MicroRNA‐155 (miR‐155) inhibition results in stabilization of claudin‐1 (CLDN1). A, Immunofluorescence (IF) staining of CLDN1 in oxygen‐glucose deprivation (OGD)/control inhibitor (OGD/IC), specific miR‐155 inhibitor (OGD/I), and mimic (OGD/M) cells. Arrows demonstrate cell membrane localization of CLDN1 in OGD/I cells. Imaging was performed with a Zeiss LSM800 confocal microscope using tile scan and Z stack image acquisitions. Bar: 20 μm. B, Western blot analysis of CLDN1 protein expression in normoxic control (NC), OGD/IC, OGD/I, mimic control (OGD/MC), and OGD/M samples. Graph: optical density of the protein bands was measured using ImageJ software, normalized to GAPDH density in every sample, and expressed as the average relative density values. Mann–Whitney (Wilcoxon) test and Kruskal test were used to compare pairwise difference and overall difference, respectively. Overall differences were highly significant (P=0.0095); the pairwise difference between NC and OGD/I, OGD/IC, and OGD/I, and between OGD/MC and OGD/M was also significant (P=0.029). n=4 (for NC) and n=6 (for other groups) independent experiments. C, CLDN1 (CLDN1) quantitative polymerase chain reaction was performed in all samples (4 samples per group) and expressed as the relative fold change compared with CLDN1 expression in NC samples. Red bar demonstrates CLDN1 expression in the positive control sample (a mix of cDNAs synthesized from total RNA from 18 different human tissues; supplied by the manufacturer). D, Luciferase reporter assay, using Luc‐Pair Duo‐Luciferase HS Assay System, performed in HeLa cells. Cells were cotransfected with reporter plasmids carrying a fragment of the 3′‐UTR region of CLDN1 (Firefly CLDN1, grey bar), miR‐155 mimic (Firefly CLDN1+M, blue bar), and a combination of miR‐155 mimic and inhibitor (Firefly CLDN1+M+I, purple bar). Kruskal test showed a significant overall difference P=0.023). Mann–Whitney test showed a difference between Firefly CLDN1 and Firefly CLDN1+M (P=0.029), and between CLDN1+M and CLDN1+M+I (P=0.029). n=4 samples per group. Error bars: SEM; *P<0.05.

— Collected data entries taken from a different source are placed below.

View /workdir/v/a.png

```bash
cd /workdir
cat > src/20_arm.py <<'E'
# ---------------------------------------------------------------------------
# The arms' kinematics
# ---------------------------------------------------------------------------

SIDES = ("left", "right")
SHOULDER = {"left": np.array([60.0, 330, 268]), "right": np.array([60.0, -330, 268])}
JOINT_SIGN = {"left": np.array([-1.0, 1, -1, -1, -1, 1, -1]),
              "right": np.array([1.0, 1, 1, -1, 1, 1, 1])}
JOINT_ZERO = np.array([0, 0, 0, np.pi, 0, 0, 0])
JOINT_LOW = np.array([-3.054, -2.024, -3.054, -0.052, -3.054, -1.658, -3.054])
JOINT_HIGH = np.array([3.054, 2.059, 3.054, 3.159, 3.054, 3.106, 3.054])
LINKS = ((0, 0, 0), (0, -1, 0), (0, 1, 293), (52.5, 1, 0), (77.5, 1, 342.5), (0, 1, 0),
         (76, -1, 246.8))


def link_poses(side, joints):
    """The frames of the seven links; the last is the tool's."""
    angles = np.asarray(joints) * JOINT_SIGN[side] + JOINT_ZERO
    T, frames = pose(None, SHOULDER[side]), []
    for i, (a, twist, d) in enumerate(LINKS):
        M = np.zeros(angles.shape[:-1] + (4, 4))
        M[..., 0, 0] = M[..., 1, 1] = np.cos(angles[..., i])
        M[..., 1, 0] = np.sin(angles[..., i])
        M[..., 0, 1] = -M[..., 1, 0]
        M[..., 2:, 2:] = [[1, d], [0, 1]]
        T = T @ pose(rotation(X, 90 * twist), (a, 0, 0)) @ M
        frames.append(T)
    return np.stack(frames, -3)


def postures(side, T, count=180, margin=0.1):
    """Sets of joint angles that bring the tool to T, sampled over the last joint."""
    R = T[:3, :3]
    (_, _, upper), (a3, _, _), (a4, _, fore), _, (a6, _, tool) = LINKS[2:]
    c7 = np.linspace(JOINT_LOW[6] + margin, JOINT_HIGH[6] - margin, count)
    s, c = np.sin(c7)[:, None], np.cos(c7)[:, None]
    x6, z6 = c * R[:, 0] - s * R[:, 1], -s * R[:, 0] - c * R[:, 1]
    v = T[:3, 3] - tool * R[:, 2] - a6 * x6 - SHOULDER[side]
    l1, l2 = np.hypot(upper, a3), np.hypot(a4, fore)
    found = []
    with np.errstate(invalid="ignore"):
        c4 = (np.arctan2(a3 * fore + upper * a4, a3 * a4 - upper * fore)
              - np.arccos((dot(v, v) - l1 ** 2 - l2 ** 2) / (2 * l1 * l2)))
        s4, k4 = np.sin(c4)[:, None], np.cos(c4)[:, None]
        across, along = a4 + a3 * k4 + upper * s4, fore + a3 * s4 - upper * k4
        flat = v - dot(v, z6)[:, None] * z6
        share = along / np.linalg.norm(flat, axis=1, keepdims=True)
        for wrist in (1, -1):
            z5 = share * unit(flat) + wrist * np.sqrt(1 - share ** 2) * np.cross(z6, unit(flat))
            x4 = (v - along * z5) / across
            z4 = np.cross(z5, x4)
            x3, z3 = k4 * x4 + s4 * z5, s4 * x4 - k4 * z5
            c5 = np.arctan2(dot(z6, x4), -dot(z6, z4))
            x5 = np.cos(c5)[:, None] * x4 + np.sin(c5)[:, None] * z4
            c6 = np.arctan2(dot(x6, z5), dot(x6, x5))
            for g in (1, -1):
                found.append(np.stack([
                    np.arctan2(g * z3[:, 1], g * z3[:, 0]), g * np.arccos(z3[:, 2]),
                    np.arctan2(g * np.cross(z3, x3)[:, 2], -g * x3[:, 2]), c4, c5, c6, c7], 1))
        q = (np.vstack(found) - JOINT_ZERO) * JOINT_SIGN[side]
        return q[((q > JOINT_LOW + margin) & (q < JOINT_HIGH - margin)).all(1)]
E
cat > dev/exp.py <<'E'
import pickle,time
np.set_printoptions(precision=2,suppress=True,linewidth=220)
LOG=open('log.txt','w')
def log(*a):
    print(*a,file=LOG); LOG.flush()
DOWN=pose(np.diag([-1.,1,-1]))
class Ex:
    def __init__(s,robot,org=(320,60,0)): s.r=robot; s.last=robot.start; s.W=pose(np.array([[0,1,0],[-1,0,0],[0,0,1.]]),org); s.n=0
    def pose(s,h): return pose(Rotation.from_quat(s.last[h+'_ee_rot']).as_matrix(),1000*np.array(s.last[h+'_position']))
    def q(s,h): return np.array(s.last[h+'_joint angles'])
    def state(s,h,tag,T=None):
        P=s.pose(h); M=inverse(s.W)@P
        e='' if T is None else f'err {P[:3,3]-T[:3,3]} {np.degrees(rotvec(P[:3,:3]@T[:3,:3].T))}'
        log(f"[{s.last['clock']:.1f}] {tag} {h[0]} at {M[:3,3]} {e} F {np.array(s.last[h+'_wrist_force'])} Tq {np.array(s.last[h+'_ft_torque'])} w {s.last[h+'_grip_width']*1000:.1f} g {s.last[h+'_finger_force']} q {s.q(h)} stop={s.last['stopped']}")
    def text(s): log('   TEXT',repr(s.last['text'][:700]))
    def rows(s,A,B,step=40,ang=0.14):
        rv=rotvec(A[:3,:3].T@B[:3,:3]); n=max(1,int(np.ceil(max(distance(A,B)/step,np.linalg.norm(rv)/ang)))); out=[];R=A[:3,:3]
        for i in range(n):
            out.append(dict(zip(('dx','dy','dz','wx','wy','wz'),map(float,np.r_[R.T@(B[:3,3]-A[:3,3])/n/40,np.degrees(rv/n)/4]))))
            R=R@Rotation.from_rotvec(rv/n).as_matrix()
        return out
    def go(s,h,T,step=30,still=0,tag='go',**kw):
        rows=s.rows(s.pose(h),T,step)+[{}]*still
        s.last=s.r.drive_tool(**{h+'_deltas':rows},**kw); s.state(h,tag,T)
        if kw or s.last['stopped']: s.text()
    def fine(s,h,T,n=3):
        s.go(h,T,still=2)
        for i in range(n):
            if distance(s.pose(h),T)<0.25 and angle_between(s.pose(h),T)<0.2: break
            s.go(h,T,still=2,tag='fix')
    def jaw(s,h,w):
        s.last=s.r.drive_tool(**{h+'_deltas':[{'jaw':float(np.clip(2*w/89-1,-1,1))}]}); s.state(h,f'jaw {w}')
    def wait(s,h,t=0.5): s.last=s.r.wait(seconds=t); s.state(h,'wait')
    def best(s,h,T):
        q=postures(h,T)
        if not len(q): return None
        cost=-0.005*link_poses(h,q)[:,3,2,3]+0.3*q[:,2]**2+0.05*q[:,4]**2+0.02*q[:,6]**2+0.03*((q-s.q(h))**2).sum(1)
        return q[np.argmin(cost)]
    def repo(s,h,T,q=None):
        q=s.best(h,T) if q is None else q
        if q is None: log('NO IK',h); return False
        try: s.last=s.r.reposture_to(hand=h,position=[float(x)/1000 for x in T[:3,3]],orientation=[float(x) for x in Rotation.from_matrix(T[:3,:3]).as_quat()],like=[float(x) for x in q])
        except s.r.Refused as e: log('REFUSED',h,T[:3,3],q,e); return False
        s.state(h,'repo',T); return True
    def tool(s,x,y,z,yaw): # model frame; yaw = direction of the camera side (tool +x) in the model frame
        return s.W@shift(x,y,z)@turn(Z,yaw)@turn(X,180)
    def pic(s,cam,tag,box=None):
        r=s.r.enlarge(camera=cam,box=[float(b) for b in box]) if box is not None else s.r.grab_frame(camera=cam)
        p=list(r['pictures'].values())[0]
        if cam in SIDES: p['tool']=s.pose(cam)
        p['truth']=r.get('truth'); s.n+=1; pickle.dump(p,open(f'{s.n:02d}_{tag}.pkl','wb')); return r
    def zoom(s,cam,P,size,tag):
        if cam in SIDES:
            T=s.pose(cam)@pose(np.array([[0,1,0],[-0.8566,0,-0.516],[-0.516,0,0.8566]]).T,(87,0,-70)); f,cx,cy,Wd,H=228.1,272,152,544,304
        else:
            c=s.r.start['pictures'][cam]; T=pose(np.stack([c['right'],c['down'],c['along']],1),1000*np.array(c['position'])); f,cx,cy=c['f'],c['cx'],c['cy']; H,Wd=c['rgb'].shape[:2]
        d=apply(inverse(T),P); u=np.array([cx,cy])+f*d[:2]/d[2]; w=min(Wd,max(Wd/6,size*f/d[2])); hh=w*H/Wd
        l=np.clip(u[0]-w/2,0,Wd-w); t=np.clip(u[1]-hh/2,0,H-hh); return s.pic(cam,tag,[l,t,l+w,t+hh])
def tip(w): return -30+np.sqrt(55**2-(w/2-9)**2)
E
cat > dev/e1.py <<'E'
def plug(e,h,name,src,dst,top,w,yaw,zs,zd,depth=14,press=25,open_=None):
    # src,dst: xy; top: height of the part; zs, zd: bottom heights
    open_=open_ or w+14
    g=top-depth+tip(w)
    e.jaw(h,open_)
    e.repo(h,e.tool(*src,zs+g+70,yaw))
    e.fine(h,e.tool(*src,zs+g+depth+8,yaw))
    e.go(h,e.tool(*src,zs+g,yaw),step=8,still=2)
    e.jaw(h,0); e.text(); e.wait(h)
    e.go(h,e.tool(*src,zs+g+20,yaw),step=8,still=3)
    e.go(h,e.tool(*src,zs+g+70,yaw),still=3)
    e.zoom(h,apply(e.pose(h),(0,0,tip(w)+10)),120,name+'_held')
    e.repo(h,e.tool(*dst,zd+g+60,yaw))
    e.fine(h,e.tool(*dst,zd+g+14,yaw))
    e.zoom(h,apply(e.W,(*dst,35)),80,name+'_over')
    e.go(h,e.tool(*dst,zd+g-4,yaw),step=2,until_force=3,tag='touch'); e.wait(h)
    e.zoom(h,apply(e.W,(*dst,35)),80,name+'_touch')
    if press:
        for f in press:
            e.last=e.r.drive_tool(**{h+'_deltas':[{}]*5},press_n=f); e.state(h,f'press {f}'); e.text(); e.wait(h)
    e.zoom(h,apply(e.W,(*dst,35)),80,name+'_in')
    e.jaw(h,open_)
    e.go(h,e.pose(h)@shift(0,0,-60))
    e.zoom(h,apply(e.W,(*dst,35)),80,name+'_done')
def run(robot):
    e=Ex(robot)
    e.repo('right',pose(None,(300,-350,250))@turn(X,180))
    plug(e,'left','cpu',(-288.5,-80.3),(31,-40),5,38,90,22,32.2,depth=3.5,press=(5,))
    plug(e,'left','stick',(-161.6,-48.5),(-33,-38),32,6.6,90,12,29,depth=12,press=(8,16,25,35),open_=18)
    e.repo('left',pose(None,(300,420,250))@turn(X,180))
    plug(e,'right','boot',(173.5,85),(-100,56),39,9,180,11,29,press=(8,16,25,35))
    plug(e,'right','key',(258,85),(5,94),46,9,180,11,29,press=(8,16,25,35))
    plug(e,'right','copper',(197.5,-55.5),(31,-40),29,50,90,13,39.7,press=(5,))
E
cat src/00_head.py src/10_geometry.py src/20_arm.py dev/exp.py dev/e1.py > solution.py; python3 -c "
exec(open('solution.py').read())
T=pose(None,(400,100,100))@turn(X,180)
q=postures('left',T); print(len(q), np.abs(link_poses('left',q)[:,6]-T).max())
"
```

ZO‐1 and CLDN1 Colocalize and Bind to Each Other in OGD/I Cells
Based on the data described above, we hypothesized that stabilization of both CLDN1 and ZO‐1 in the OGD/I cells improves TJ integrity after miR‐155 inhibition. The 2 proteins can bind and interact with each other, and these interactions are critical for TJ assembly and maintenance.32, 33 Double immunofluorescence staining for CLDN1 and ZO‐1 is demonstrated in Figure 6A and 6B. To check for possible colocalization/co‐occurance of the 2 proteins in OGD/I cells, we performed a quantification of the immunofluorescence images and assessed the degree of overlap between 2 channels in the series of confocal microscopy images. ZO‐1/CLDN1 colocalization maps are shown in Figure 6C, with high magnification in Figure 6D, where yellow indicates full colocalization and red indicates no colocalization areas. In some cases, ZO‐1 and CLDN1 were coexpressed in the intracellular vesicles, as demonstrated in the representative orthogonal projection image in Figure 6E. Applied automated analysis detected Pearson colocalization coefficient r=0.88 (for the entire cell quantification) and r=0.66 for cell membrane localization. Mander co‐occurrence coefficients for both channels (M1 and M2) had a value of 0.99. Since the values of both coefficients were >0 and closer to 1, we conclude that CLDN1 and ZO‐1 are localized together in OGD/I cells, and, with high probability, interact with each other both in the cytoplasm and within the TJ plaque.
Figure 6.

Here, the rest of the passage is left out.